Would the Minister accept that, in relation to the subject matter of Question No. 21, not all travelling families want to be settled in housing estates? There is in this country at present a large number of travelling families who want to park in an area, usually on the outskirts of a city, for one, two or three months in the winter time and them move on to a fair or some other place. In many cases these families cause acute problems for the settled community in their areas, with wandering horses, no proper sanitary services and totally in breach of every law in the land. In that event would the Minister accept that local authorities must be required to make available some kind of parking facilities for those families so that they can be brought within the law, can park in properly serviced sites and no longer live side by side with settled communities? That would help to restore the balance of natural justice between the rights of settled communities and the rights of travelling families? That must be done in relation to——

I think the Deputy has made her point——

——transient travelling families who are neither ready nor willing to settle in housing estates or on halting sites.

The Deputy has a very good understanding of the situation in so far as travellers are concerned and I agree wholeheartedly with everything she has said. I would like to see a lot more action by local authorities in this regard. For that reason I am taking a personal interest in the matter and I intend to pursue it vigorously with the local authorities in the very immediate future. I certainly will be taking on board the matters referred to by Deputy Quill, because she has summarised them exactly as they are.

Could I ask the Minister to agree to answer these questions separately on the next day——

The Deputy has already put that question.

Yes, Sir, but it has not——

Please, let us not have repetition.

On a point of order, could I ask you, a Cheann Comhairle, to refer this matter of the manner in which the Minister——

It is not——

I am on a point of order, Sir.

I know that, Deputy, and I am seeking to reply to you. It is not unusual for Ministers to seek to reply to related matters of this kind——

Several of the questions are not related.

I appreciate there is a good number of questions, but they are very definitely related.

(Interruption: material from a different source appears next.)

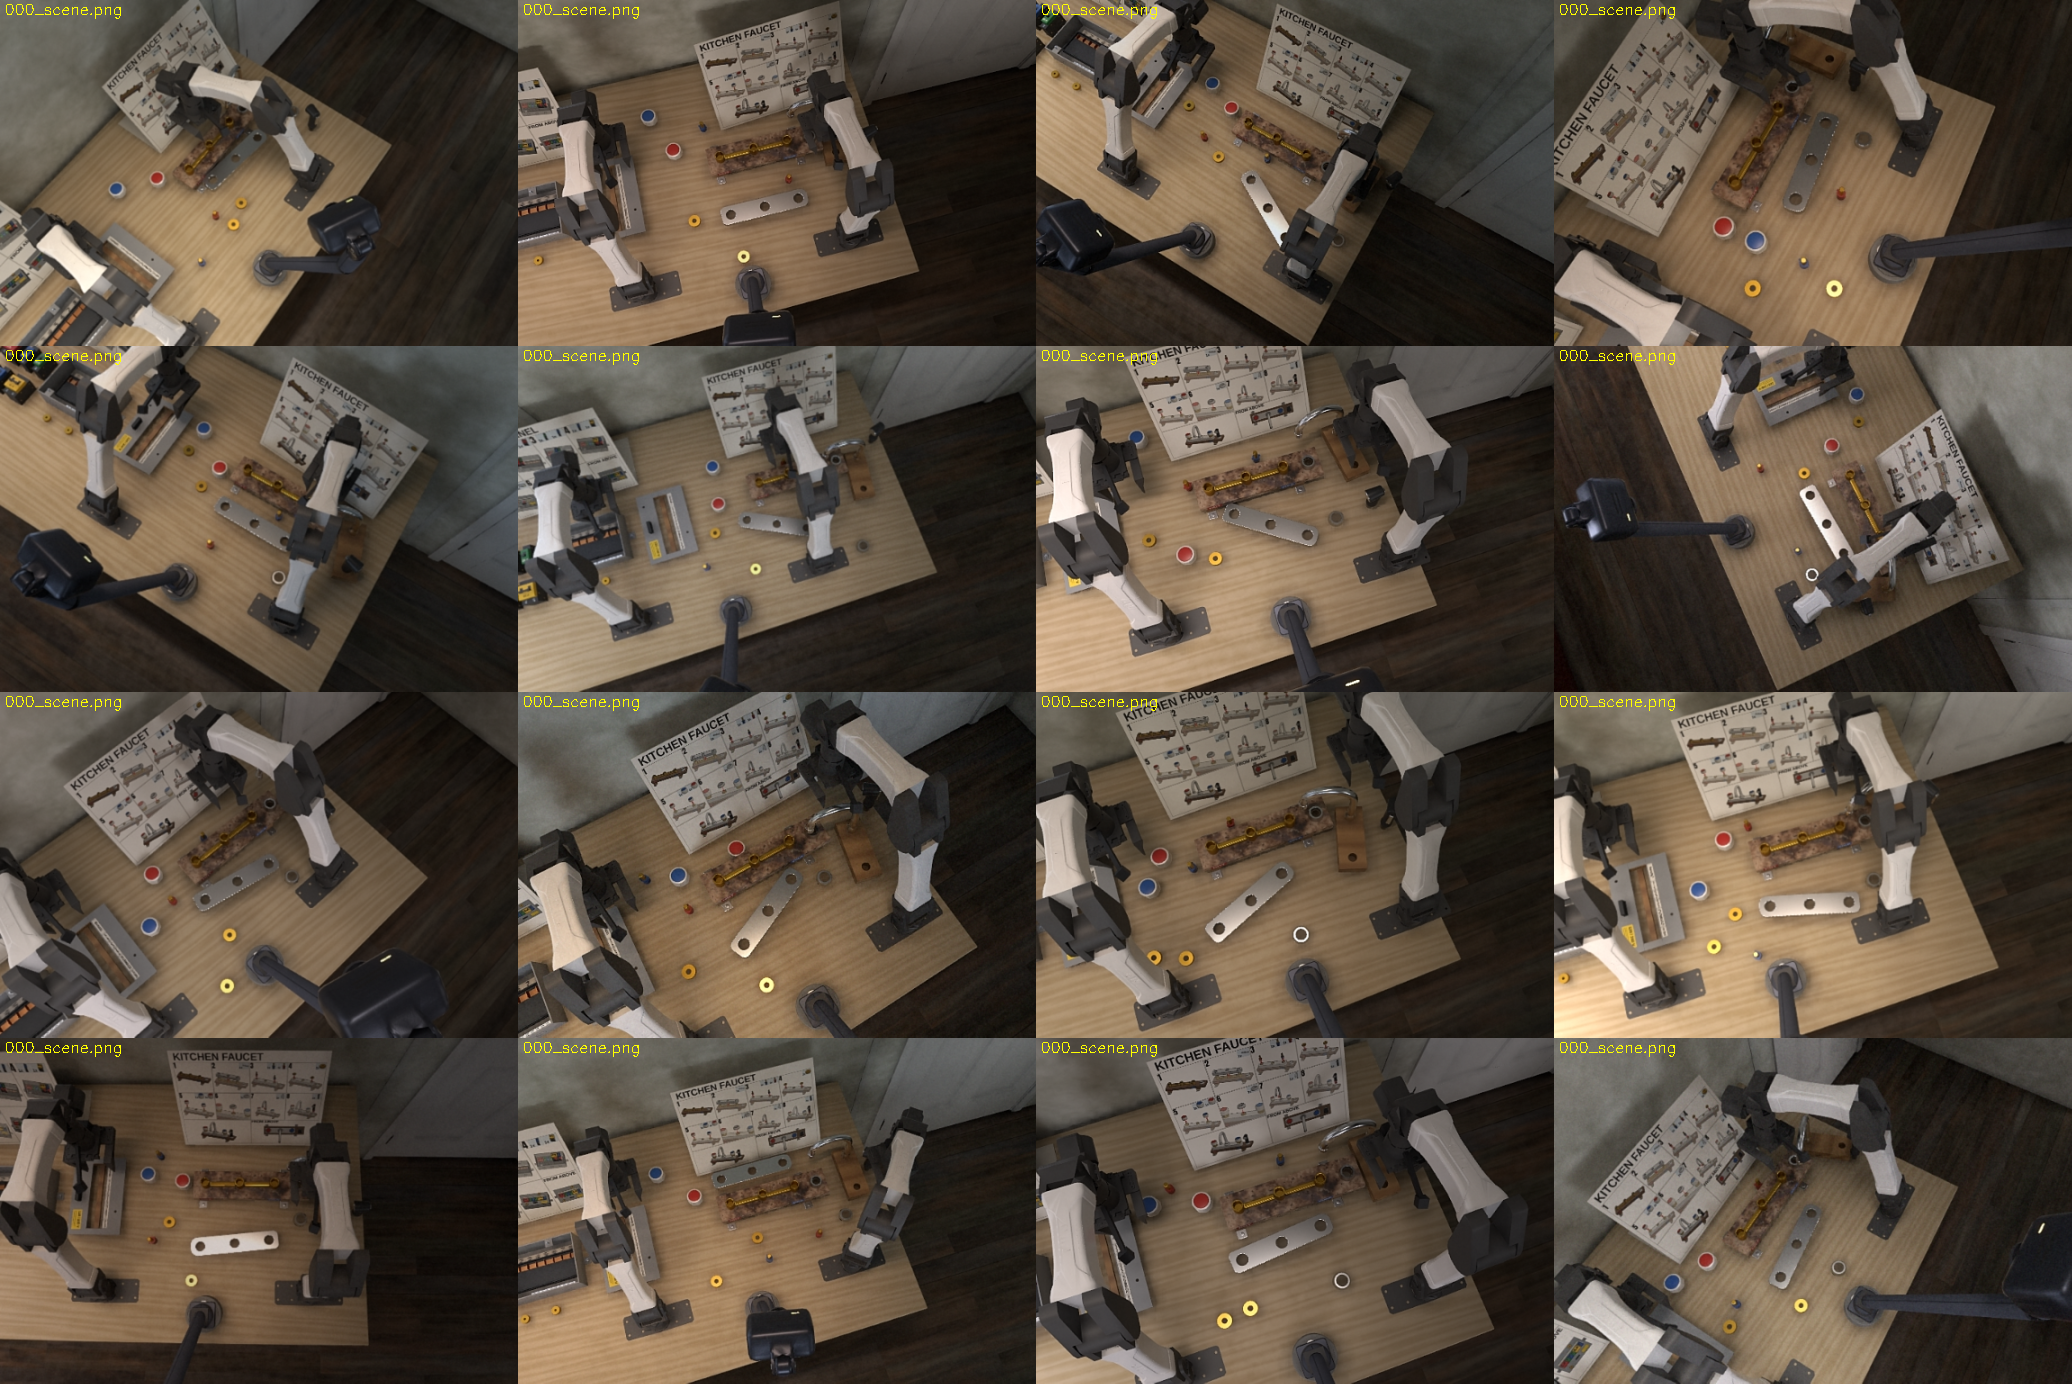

They are wide-ranging. They are only related in that they are linked in some way to housing. They are very varied. I am asking you, Sir, to refer this matter to the Committee on Procedure and Privileges so that these questions will be answered at the next Environment Question Time in a month's time and so that the Minister cannot evade his responsibility to answer questions. This is trickery of the worst order.

I would respectfully suggest to Deputy Mitchell that, if he feels it is necessary, he might avail of the opportunity of having the matter raised at the Committee on Procedure and Privileges.

I will so do.

The Deputy has ample representation on that committee.

I support what Deputy Mitchell has said. Basically, to follow the logic of what the Minister has done in this grouping of questions, it is similar to my putting down questions, when I had responsibility for health, on hospitals anywhere in the country and having them answered in a global way. I would put it to the Minister that the announcement he intends to make next week has more to do with the date of the local elections than the proper assessment of the housing needs of this country, which has been underscored to him for three years in this House with little comment, little action and no houses being provided.

No houses for the last three years.

Rehabilitation of the Minister's reputation.

We are straying very much.

I would like to make a brief response to Deputy Howlin. I hardly think that what he has said is true in that I have signalled for some time that I was considering a new approach to the whole question of social housing and that I was working for some months on a totally new package that would address that matter. That has been signalled by me for the last six to nine months; it was indicated in the Programme for Economic and Social Progress and I have indicated it on a number of other occasions. It has now come to fruition, and I sincerely hope I will have the support of all the Deputies in the House for the programme that I intend to launch in the next week or so. I hope that if any matter is brought to the attention of the Committee on Procedure and Privileges, that committee might also reflect upon the fact that it is not proper for ten identical questions to be put on the Order Paper, for whatever reason.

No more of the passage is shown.